Already with the prescience of death full upon him, with a numb despair clutching his soul, he shrank from that ghastly, hideous aspect of what he knew must be his last sight of the sun.

Around the girl he drew his right arm; she felt his muscles tauten as he clasped her to him. Useless now, he knew, any further struggles with the aeroplane. Its speed, its plummetlike drop checked only by the huge sweep of its parachute wings, Stern knew now it must fall clear to the bottom of the abyss--if bottom there were. And if not--what then?

Stern dared not think. All human concepts had been shattered by this stupendous catastrophe. The sickly and unnatural hue of the rushing vapors that tore and slatted the planes, confused his senses; and, added to this, a stifling, numbing gas seemed diffused through the inchoate void. He tried to speak, but could not. Against the girl's cheek he pressed his own. Hers was cold!

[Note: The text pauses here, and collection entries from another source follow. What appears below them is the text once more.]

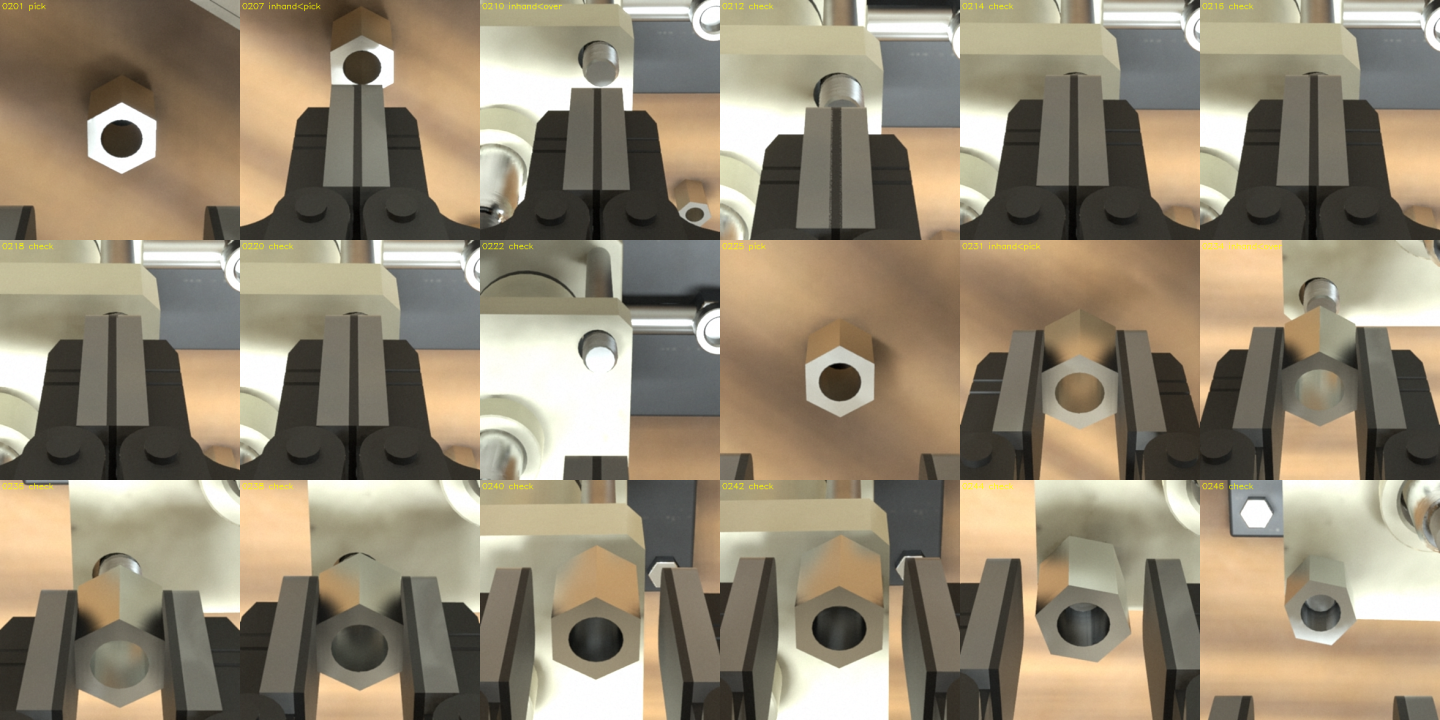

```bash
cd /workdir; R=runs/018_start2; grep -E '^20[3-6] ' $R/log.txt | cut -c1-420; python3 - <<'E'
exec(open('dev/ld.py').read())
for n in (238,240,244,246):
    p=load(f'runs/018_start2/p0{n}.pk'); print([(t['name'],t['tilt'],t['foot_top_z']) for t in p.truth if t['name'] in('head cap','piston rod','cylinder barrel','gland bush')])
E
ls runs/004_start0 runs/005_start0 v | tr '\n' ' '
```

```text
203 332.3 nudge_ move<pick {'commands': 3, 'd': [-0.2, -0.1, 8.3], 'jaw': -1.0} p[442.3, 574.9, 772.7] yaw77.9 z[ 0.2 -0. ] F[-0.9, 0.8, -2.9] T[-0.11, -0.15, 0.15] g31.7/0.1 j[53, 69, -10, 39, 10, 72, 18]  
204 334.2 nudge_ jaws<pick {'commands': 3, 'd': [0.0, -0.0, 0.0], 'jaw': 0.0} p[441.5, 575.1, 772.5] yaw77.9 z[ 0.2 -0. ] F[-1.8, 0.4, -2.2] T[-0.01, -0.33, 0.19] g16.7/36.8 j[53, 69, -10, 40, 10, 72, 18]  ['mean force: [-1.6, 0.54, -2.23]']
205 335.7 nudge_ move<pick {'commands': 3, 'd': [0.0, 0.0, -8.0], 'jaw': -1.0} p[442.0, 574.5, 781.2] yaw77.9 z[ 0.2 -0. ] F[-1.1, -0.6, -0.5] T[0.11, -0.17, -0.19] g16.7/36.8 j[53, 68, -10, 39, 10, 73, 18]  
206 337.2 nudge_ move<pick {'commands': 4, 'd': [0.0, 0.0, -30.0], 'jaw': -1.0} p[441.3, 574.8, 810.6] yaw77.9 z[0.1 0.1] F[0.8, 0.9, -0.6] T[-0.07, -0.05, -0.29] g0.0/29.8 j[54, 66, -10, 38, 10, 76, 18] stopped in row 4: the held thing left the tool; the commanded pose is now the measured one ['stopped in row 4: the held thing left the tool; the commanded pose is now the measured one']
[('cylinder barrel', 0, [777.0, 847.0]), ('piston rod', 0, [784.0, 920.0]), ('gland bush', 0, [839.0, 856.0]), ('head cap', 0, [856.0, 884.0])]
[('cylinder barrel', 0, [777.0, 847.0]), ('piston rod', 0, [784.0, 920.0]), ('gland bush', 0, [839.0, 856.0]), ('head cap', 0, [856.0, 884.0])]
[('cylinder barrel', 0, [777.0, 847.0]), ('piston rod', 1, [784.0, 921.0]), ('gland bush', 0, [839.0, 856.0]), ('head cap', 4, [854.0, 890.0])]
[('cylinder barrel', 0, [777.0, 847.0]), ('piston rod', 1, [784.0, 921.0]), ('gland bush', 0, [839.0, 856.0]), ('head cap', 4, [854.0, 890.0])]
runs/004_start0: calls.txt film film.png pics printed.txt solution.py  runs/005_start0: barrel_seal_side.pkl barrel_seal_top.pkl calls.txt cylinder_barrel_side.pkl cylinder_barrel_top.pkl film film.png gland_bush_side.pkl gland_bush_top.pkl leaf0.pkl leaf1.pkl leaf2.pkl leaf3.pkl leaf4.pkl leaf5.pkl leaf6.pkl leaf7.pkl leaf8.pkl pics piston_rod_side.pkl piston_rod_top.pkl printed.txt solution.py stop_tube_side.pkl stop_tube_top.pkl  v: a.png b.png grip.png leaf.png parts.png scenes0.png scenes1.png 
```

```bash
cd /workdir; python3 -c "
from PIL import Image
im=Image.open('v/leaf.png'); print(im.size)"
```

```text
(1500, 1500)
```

In vain he struggled to cry out. Even had his parched tongue been able to voice a sound, the howling tempest they themselves were creating as they fell, would have whipped the shout away and drowned it in the gloom.

In Stern's ears roared a droning as of a billion hornets. He felt a vast, tremendous lassitude. Inside his head it seemed as though a huge, merciless pressure were grinding at his very brain. His breath came only slowly and with great difficulty.

“My God!” he panted. “Oh, for a little fuel! Oh, for a chance--a chance to fight--for life!”

But chance there was none, now. Before his eyes there seemed to darken, to dazzle, a strange and moving curtain. Through it, piercing it with a supreme effort of the will, he caught dim sight of the dial of the chronometer. Subconsciously he noted that it marked 11.25.

How long had they been falling? In vain his wavering intelligence battered at the problem. Now, as in a delirium, he fancied it had been only minutes; then it seemed hours. Like an insane man he laughed--he tried to scream--he raved. And only the stout straps that had held them both prevented him from leaping free of the hurtling machine.

“Crack!”

A lashing had given way! Part of the left hand plane had broken loose. Drunkenly, whirling head over like an albatross shot in mid-air, the Pauillac plunged.